Artists and other workers in the music industry, organized by the Union of Musicians and Allied Workers, today participated in coordinated demonstrations at Spotify offices around the world. The group is calling for increased transparency in the company’s business practices, an end to lawsuits filed against artists, and a user-centric payment model that pays a cent per stream, among other things.
Protests were organized in 10 U.S. cities as well as nearly two dozen others around the world, in Australia, Europe, Asia, and Central and South America. The UMAW launched the Justice at Spotify campaign in October 2020 with a petition soliciting support for its core tenets. It has since garnered nearly 28,000 signatures from artists and other music industry workers.
“Spotify has long mistreated music workers, but the pandemic has put the exploitation into stark relief,” said UMAW organizer Mary Regalado (who also performs in Downtown Boys and Gauche). “The company has tripled in value during the pandemic, while failing to increase its payment rates to artists by even a fraction of a penny. Musicians all over the world are unemployed right now while the tech giants dominating the industry take in billions. Music work is labor, and we are asking to be paid fairly for that labor.”
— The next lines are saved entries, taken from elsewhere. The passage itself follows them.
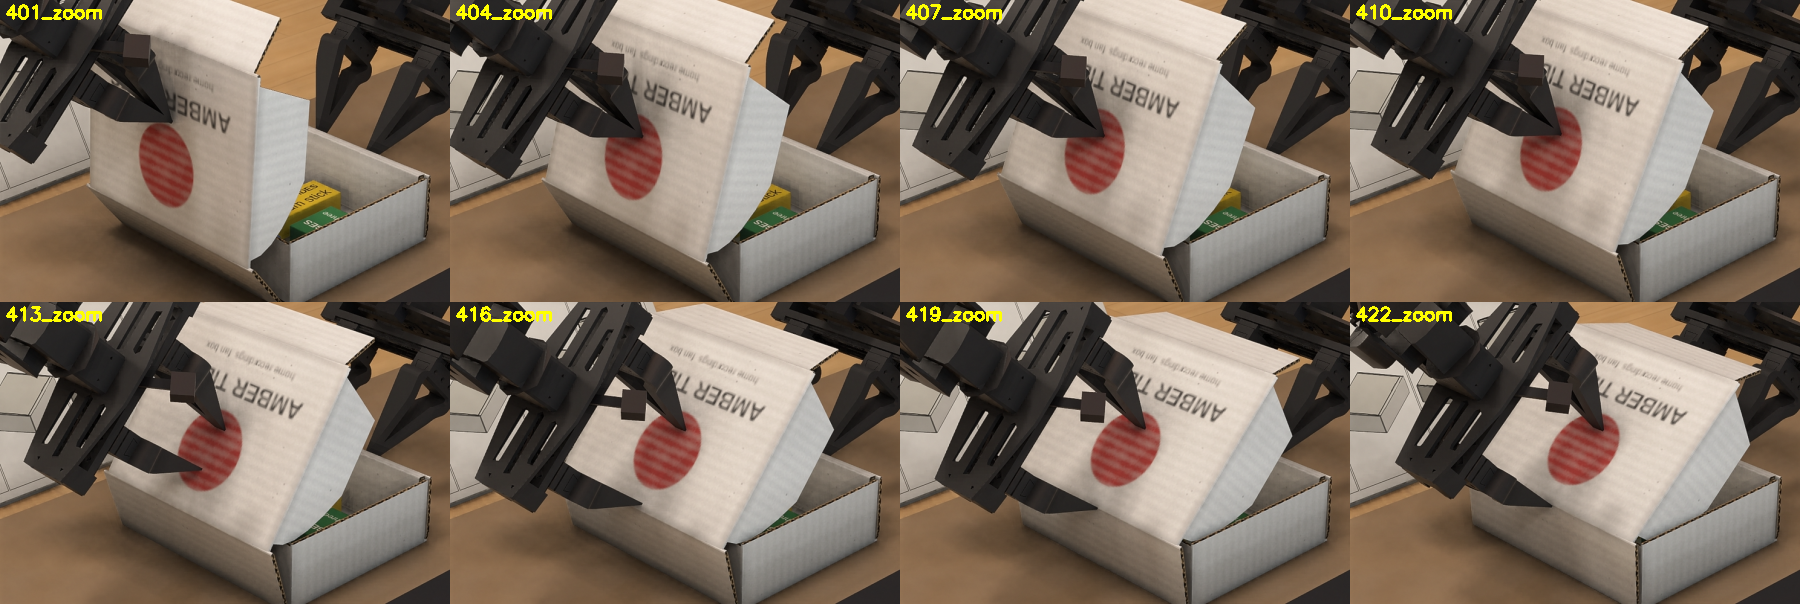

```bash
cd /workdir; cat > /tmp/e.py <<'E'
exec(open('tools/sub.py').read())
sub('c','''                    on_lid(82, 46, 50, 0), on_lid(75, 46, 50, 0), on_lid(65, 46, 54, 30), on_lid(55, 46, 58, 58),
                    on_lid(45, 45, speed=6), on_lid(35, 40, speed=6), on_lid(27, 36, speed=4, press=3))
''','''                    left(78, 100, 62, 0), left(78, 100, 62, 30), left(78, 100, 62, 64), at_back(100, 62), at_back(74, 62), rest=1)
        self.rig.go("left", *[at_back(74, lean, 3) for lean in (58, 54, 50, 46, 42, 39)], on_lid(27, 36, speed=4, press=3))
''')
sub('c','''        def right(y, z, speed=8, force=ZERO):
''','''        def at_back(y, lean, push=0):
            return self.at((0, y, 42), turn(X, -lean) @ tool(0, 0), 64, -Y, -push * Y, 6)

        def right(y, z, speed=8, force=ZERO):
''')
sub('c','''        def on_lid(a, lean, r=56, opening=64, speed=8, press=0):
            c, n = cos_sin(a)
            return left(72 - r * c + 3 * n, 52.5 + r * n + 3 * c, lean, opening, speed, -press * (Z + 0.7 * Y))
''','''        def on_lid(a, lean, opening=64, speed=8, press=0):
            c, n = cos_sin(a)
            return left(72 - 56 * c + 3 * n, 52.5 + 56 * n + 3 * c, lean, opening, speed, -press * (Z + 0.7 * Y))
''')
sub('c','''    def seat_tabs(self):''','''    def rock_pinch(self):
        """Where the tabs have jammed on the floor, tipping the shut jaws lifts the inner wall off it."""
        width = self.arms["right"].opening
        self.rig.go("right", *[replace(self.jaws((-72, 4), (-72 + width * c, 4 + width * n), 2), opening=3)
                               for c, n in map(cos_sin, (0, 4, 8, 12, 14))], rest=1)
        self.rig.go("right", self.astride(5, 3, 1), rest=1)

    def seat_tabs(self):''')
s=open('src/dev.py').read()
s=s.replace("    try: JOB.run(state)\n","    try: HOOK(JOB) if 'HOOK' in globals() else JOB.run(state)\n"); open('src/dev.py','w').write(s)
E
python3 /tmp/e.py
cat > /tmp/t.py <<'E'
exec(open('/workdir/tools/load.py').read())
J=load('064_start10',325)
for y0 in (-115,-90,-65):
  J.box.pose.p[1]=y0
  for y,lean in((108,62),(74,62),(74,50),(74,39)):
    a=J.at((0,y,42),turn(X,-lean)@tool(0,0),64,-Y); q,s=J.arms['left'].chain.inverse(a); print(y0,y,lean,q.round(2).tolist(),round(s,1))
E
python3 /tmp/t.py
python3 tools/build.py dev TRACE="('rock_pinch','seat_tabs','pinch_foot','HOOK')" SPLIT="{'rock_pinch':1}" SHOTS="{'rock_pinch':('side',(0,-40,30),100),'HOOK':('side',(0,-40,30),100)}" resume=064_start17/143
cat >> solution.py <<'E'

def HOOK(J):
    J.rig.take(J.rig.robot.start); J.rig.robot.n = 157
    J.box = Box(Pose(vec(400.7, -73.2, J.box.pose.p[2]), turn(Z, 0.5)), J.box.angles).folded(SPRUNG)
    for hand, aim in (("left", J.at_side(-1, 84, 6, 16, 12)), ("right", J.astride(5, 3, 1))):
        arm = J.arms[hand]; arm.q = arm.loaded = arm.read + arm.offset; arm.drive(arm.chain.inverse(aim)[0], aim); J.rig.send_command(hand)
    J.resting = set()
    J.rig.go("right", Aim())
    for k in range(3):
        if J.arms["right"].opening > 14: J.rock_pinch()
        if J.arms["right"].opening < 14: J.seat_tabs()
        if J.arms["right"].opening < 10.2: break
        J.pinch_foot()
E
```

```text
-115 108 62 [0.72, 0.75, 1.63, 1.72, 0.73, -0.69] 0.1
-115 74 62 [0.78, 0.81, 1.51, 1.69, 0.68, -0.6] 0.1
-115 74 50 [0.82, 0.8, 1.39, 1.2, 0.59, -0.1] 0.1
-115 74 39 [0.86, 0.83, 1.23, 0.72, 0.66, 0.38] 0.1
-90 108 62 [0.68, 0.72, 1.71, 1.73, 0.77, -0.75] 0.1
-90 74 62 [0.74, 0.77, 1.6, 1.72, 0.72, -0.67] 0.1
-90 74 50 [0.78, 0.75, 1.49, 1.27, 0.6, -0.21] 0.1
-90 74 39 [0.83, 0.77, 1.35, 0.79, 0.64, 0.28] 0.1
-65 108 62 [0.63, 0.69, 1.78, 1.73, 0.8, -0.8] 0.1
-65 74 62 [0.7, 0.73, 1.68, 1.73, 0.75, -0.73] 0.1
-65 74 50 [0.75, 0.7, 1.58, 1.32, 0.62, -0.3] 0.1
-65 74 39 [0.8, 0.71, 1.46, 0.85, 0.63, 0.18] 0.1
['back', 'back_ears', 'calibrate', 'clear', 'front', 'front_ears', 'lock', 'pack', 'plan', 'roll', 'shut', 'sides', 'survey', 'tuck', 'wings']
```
While most of the demands made by the UMAW solely fall within the purview of Spotify, the most impactful, the “penny-per-stream” concept, would require support from the major labels who own the rights to the massive catalogs that make up the bulk Spotify’s library. A 2017 Finnish study found that under the pro rata system that Spotify currently uses, songs from the most popular artists (the top 0.4 percent) collected got 9.9 percent of royalties. Applying a “user-centric” model to the same data, the researchers found that same top 0.4 percent of artists would collect just 5.6 percent of revenues. In a response paper, Spotify’s director of economics suggested that switching to a user-centric payment model would inflate Spotify’s administrative costs to the point that it would eliminate any potential revenue gains for less-popular artists—albeit without any evidence.
Pitchfork has reached out to representatives at Spotify for comment.